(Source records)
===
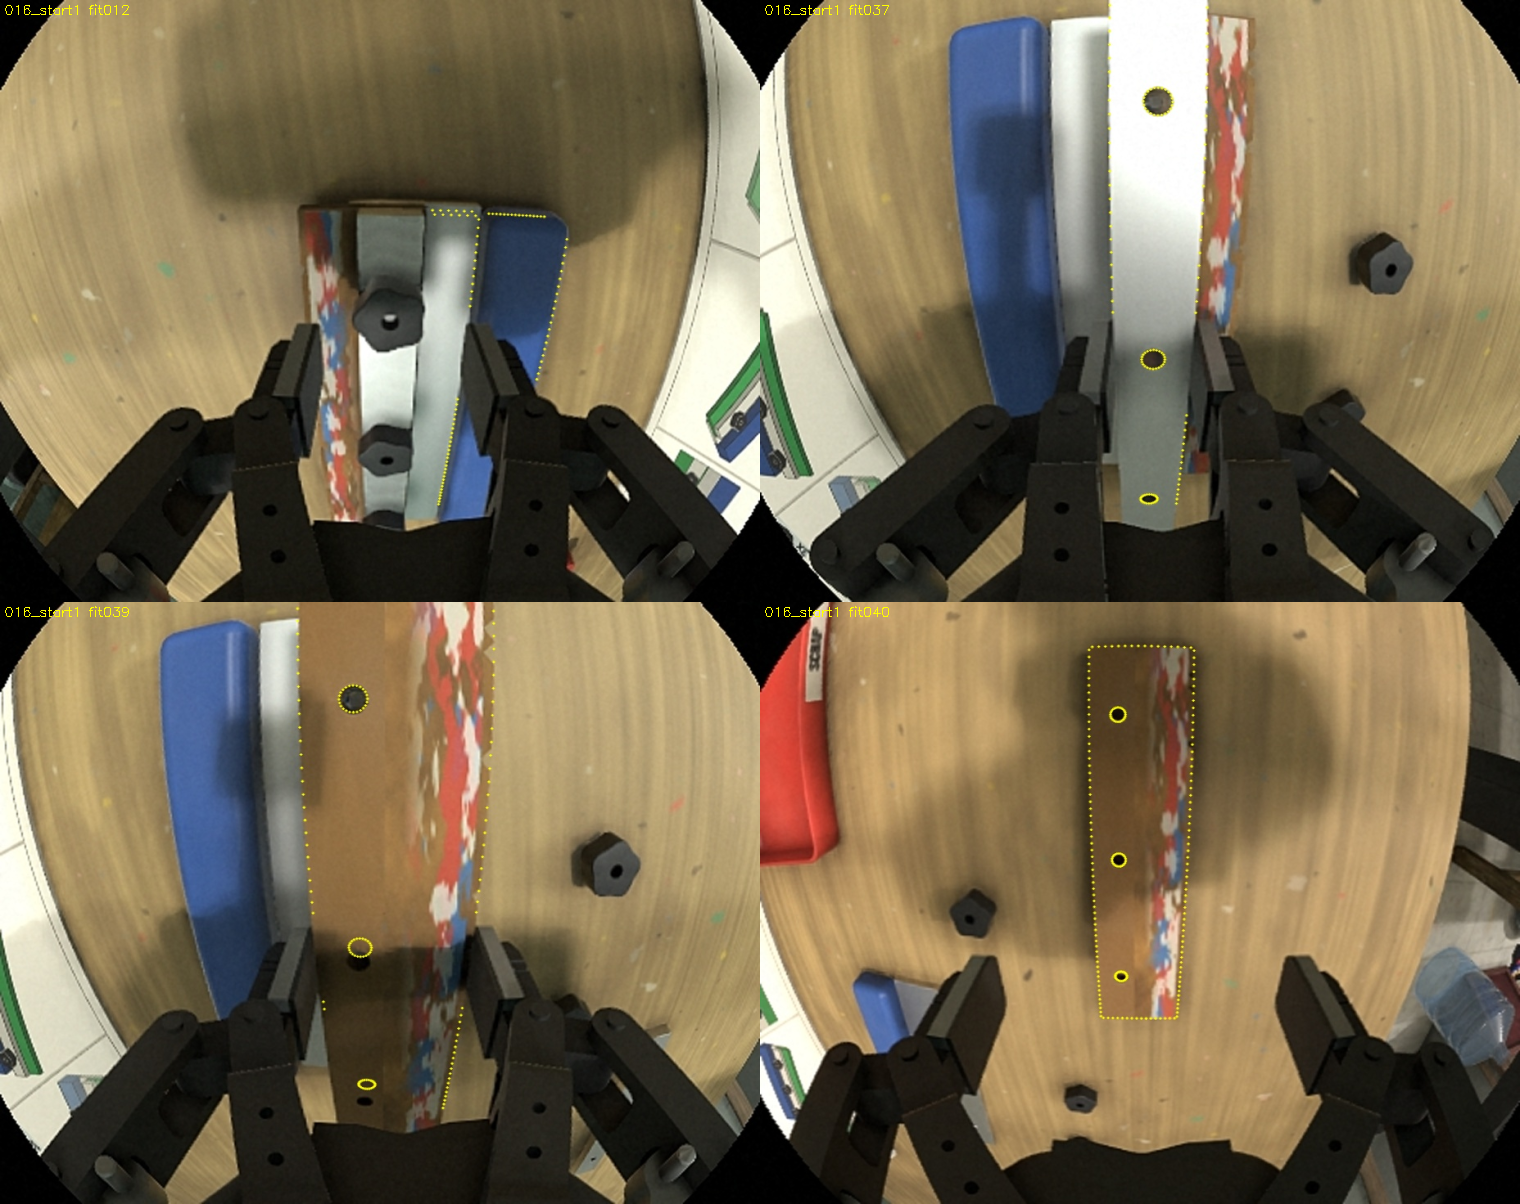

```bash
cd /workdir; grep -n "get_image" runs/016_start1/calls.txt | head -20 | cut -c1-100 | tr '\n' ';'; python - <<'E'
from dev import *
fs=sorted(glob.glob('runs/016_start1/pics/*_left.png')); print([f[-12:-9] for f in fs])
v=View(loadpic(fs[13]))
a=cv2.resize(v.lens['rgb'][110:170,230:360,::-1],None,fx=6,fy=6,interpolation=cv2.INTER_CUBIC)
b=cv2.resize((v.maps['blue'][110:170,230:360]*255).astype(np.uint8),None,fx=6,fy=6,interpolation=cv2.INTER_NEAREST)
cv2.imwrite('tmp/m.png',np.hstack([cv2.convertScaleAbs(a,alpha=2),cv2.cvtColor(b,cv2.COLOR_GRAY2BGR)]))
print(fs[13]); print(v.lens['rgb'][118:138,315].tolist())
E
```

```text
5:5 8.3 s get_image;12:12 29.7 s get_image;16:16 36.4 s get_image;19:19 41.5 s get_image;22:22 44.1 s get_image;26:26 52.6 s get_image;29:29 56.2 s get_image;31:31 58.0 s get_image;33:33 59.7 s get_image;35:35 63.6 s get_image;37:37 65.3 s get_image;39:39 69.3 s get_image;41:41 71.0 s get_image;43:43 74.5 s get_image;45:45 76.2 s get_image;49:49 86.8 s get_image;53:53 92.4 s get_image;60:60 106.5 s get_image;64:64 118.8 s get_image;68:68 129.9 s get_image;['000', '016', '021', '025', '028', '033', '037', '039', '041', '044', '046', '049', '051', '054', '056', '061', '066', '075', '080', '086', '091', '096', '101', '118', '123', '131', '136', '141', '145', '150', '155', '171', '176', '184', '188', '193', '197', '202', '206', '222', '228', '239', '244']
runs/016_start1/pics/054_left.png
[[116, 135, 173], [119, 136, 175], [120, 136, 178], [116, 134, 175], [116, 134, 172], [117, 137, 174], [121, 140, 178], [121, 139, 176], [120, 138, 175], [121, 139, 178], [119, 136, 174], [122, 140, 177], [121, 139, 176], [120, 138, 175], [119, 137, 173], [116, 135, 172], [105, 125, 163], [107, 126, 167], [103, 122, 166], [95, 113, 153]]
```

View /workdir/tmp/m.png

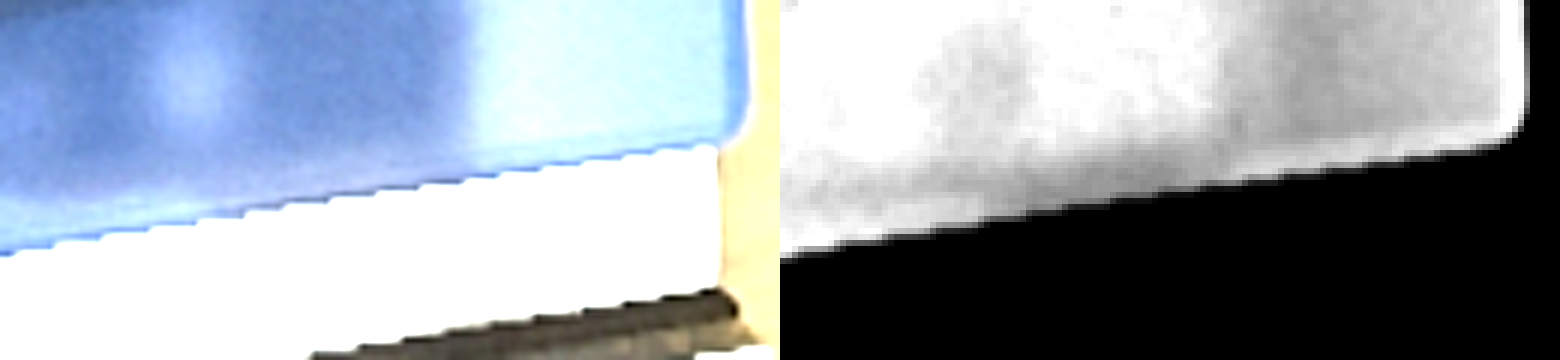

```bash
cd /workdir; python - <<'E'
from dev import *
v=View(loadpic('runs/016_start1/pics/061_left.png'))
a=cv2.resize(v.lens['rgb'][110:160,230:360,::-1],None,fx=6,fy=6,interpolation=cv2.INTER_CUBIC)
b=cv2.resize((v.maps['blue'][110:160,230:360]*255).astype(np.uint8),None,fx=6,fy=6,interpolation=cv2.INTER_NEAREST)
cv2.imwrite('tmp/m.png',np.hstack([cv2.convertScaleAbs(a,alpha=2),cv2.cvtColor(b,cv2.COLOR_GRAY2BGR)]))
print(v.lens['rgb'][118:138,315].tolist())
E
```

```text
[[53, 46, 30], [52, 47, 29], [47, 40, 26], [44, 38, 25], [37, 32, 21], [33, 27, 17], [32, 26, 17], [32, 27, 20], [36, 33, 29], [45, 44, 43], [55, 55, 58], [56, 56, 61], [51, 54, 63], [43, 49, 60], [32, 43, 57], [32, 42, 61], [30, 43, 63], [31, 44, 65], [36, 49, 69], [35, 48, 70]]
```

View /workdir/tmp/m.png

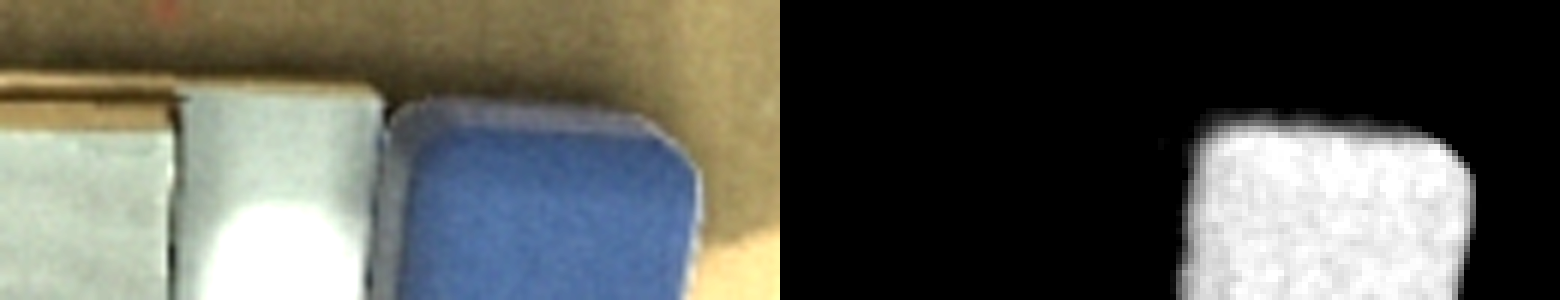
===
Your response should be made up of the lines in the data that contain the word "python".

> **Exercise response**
cd /workdir; grep -n "get_image" runs/016_start1/calls.txt | head -20 | cut -c1-100 | tr '\n' ';'; python - <<'E'
cd /workdir; python - <<'E'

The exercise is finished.